The world is on track to overshoot the targets of the Paris climate agreement and warm by 3C by the end of the century, a level that would disrupt life around the planet. A report from 91 scientists convened by the UN’s Intergovernmental Panel on Climate Change concluded the earth had warmed by 1C since pre-industrial times and was likely to heat up by a further 2C by the turn of the century, based on current policies.
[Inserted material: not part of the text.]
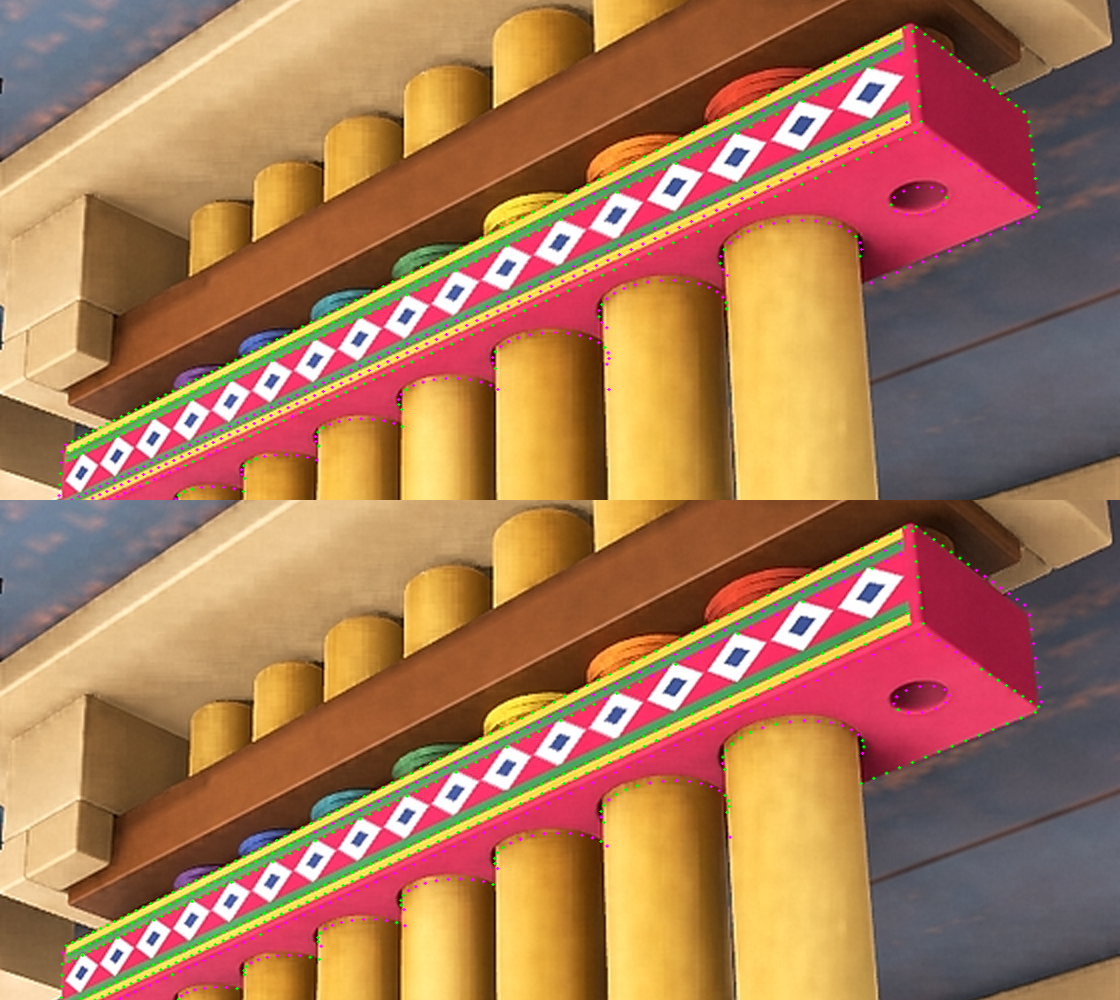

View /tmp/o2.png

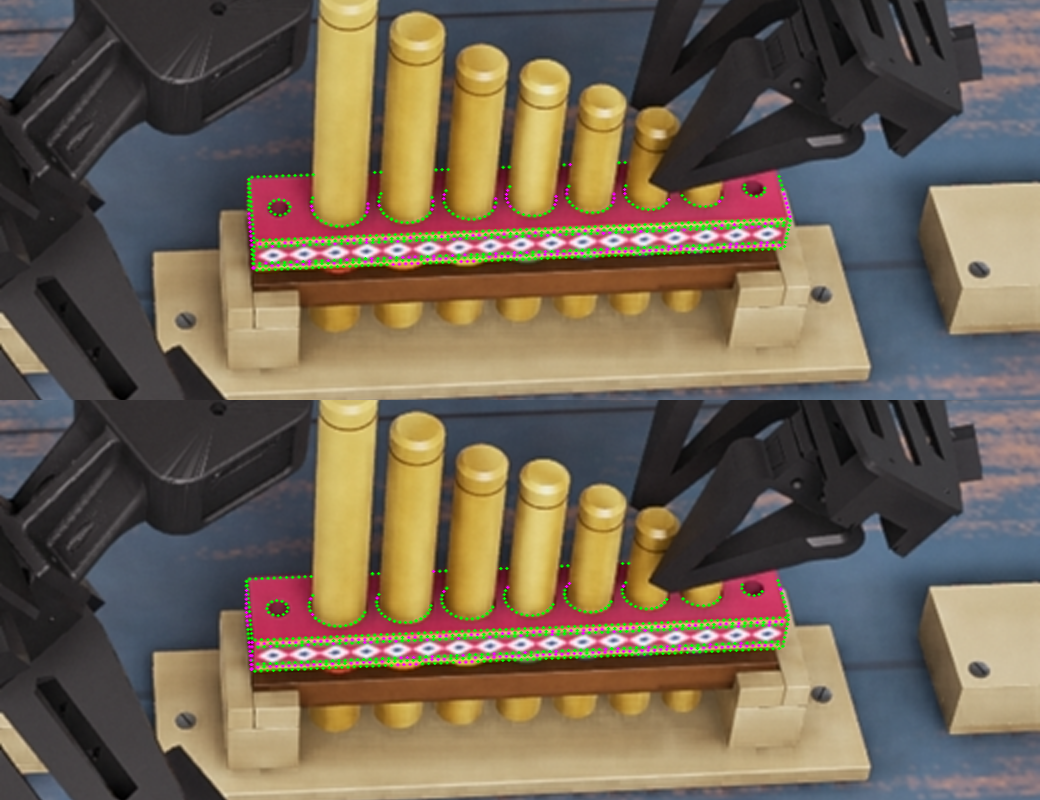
That would overshoot the targets of the Paris climate agreement in which more than 180 countries agreed to keep global warming “well below” 2C, without specifying what “well below” meant. “Every extra bit of warming matters,” said Hans-Otto Pörtner, a co-chair of the IPCC working group on climate impacts.
Warming of 1.5 degrees [Celsius] or higher increases the risk associated with long-lasting or irreversible changes.” The report was commissioned by the Paris signatories to help them understand the vastly different implications of 1.5C of warming — the target they agreed to move towards — and the 2C they committed to stay below.
While the report predicted they might miss even the upper range of the goal, it found that a 2C rise was far more dangerous than an increase that was half a degree Celsius lower. Coral reefs would disappear with 2C of warming, but if warming were limited to 1.5C, some would survive. The additional half a degree Celsius would expose an additional 420m humans to heatwaves, and cause 10m more people to face risks from rising sea levels, the report said.